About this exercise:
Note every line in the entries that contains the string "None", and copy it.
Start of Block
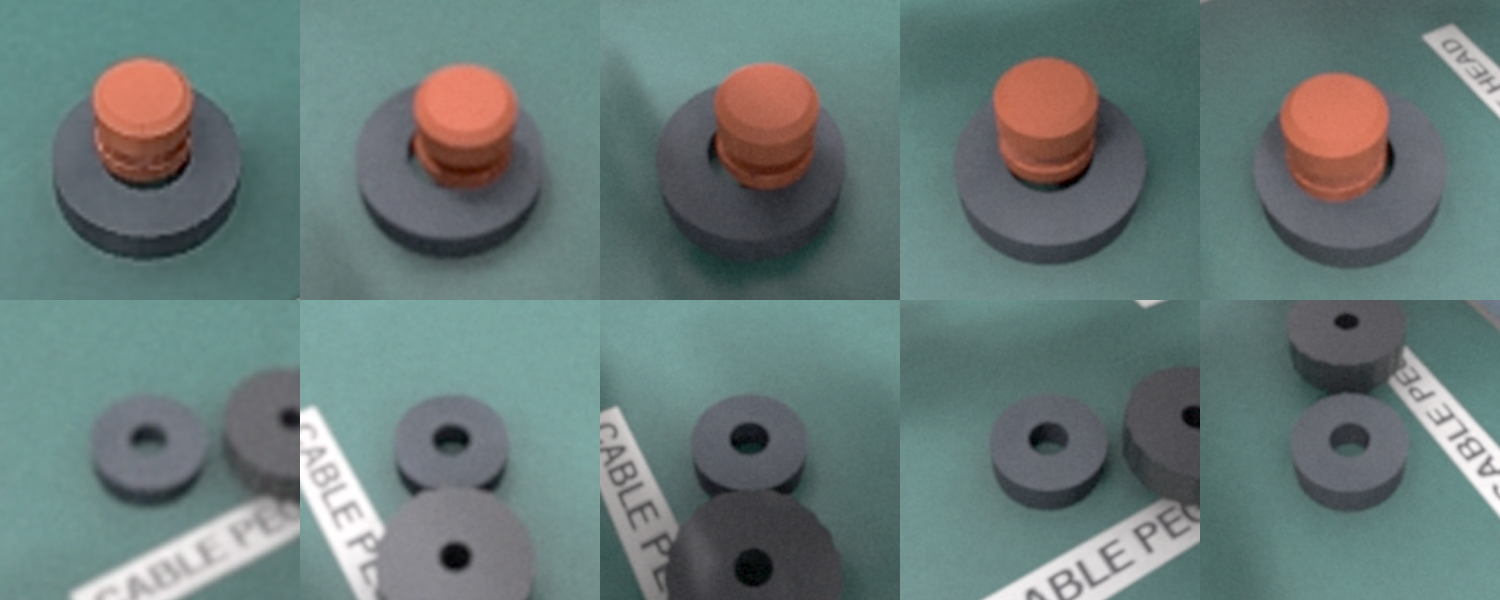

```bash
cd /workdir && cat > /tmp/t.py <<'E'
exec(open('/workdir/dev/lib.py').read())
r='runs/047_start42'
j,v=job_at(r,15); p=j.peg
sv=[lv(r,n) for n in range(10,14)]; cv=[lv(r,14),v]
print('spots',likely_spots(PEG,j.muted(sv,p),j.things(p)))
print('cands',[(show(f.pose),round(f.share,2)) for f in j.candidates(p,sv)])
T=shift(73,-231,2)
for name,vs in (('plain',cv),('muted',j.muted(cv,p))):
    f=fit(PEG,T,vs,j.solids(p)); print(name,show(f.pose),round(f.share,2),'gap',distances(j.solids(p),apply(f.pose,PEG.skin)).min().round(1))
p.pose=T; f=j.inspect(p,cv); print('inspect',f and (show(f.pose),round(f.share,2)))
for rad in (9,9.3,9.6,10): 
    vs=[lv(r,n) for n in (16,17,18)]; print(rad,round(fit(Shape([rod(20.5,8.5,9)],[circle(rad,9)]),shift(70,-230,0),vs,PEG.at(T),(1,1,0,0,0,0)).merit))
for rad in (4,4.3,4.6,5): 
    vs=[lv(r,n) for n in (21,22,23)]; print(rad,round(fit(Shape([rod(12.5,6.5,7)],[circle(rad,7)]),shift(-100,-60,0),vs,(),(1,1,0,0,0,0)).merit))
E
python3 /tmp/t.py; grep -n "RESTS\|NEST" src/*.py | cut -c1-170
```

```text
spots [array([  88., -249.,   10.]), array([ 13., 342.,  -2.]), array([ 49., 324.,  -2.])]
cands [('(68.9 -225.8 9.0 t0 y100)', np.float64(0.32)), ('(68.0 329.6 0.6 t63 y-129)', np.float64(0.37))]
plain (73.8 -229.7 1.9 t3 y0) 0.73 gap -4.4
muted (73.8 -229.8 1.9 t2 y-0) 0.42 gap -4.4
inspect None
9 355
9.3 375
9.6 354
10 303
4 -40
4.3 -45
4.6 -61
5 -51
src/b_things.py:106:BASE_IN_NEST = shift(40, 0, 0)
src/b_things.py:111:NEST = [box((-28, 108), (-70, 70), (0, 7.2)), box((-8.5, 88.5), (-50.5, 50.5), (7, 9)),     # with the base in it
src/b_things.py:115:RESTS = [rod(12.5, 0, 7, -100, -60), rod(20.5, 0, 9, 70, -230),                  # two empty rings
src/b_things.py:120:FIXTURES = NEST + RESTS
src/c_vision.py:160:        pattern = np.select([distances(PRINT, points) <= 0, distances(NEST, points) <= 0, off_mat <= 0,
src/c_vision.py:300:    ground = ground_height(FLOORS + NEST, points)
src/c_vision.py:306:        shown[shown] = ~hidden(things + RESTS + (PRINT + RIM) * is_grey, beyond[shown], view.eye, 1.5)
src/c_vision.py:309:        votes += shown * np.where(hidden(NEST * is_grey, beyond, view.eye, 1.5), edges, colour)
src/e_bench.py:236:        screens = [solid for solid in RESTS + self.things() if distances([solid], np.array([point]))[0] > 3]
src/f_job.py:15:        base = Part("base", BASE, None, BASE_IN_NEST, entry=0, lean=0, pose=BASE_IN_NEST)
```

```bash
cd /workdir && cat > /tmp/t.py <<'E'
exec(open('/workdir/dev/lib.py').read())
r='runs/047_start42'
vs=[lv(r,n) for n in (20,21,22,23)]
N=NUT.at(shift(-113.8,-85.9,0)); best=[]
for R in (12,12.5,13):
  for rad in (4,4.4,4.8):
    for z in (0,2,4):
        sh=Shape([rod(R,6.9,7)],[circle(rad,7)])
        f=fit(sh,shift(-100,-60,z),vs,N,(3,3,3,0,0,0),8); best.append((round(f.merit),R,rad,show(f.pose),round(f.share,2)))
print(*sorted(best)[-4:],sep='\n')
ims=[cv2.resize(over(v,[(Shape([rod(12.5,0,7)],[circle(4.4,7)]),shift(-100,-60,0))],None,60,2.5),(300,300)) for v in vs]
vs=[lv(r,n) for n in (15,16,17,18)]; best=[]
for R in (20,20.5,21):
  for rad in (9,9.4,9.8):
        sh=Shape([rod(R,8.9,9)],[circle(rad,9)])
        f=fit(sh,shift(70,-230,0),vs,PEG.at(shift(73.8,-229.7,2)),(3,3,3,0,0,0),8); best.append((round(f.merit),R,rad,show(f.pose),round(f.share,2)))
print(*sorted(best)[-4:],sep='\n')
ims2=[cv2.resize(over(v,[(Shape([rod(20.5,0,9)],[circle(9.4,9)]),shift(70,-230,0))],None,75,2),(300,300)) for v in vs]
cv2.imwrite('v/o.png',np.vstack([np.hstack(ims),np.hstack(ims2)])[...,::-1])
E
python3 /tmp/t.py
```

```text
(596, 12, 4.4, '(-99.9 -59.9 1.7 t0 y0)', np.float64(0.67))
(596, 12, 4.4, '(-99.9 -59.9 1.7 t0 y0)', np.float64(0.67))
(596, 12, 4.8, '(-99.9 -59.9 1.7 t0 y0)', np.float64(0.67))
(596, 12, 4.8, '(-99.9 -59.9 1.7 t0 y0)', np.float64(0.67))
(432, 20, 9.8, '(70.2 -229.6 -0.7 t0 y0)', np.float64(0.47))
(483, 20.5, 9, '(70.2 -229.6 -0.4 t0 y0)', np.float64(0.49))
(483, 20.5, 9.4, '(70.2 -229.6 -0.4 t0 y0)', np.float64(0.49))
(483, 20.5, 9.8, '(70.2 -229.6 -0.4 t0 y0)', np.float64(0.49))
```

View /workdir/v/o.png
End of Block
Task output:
inspect None
src/f_job.py:15:        base = Part("base", BASE, None, BASE_IN_NEST, entry=0, lean=0, pose=BASE_IN_NEST)
ims=[cv2.resize(over(v,[(Shape([rod(12.5,0,7)],[circle(4.4,7)]),shift(-100,-60,0))],None,60,2.5),(300,300)) for v in vs]
ims2=[cv2.resize(over(v,[(Shape([rod(20.5,0,9)],[circle(9.4,9)]),shift(70,-230,0))],None,75,2),(300,300)) for v in vs]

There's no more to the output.